I woke up in the early hours of the morning and couldn’t get back to sleep. So, I lay there and wondered what was that low flying plane doing at night over our peaceful city? That thought entertained me for a short while, and then Ian woke up and padded into the bathroom and back to bed. Instead of playing possum like I normally do so I can get some decent sleep, we talked. And what did we talk about? Chris? No. Taylor or Alex? No. We talked about Ian having his mercury fillings extracted and I warned him that doing it quickly can lead to psychological trauma and he could go insane! We laughed. Insanity has no hold on us any longer. I know of someone who claimed that her daughter having all her fillings replaced at once led to years of pychosis. I also know someone who claimed that having them all removed quickly cleared up his physical and mental health. Go figure.

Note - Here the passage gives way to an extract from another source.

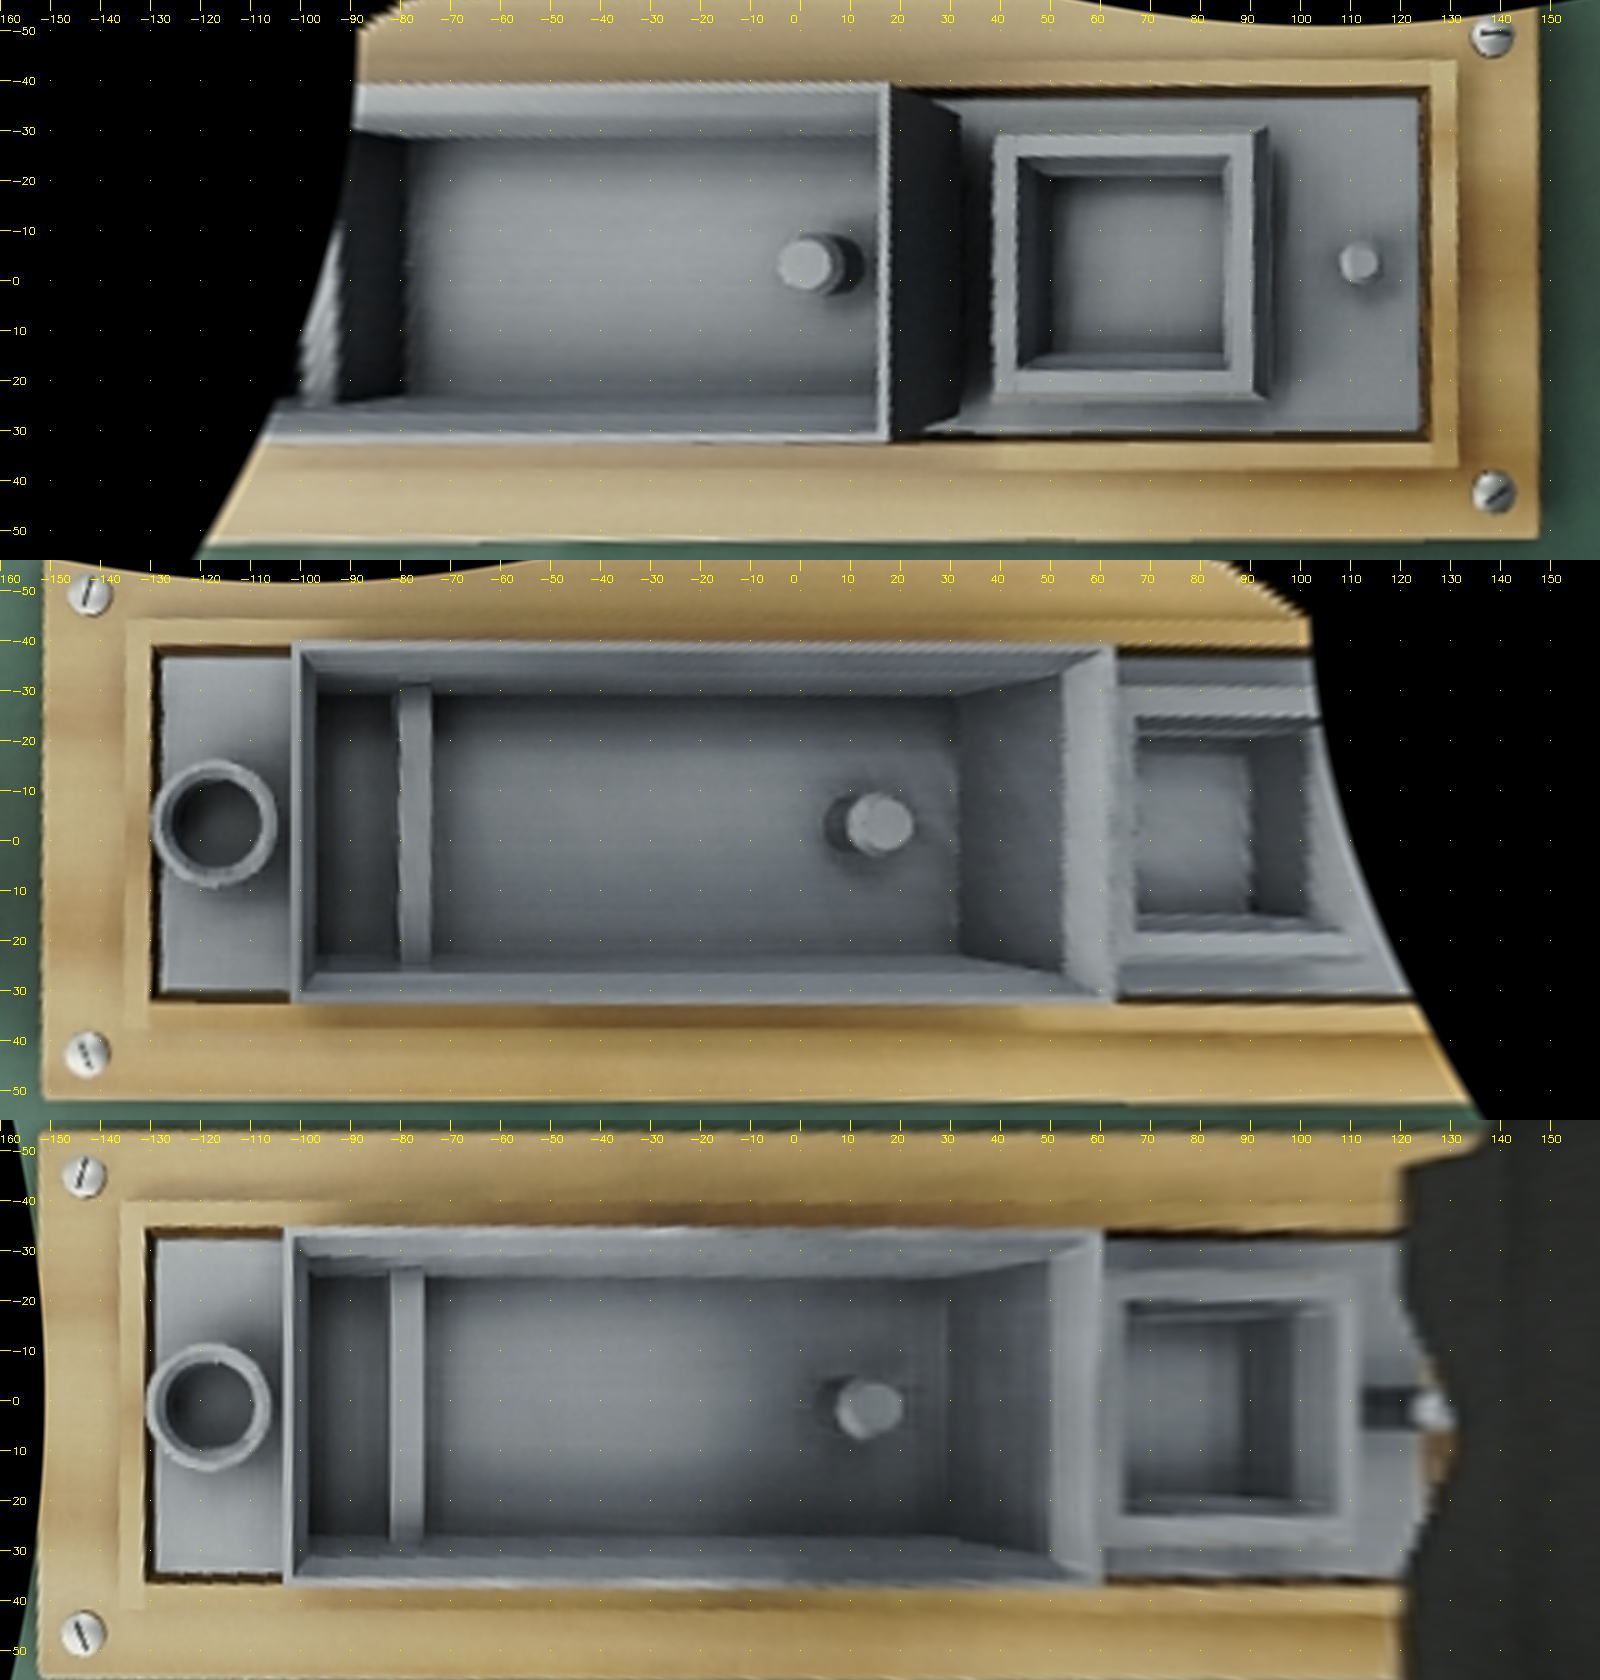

I am so grateful that waking up in the middle of the night these days does not lead to constant worry like it used to. Ian and I have passed our one year anniversary of not discussing Chris with each other. We made this pact when Chris left the psych hospital after his relapse. In the past, Chris’s peculiarities and our dealing with the doctors drove us mad with worry and we would confide our worries to each other. This invariably led to strife because we each had a different idea about how to handle this.  We no longer seem very interested in what Chris is doing. We have taken the long term view, that if we just leave him alone and provide whatever professional support we can, then he will get better. He certainly seems like he’s getting better, but we are no longer there to take his pulse.

This is our own version of practicing low expressed emotion. It means not discussing Chris. This strategy has miraculously allowed us to stop worrying. We trust that all will be well.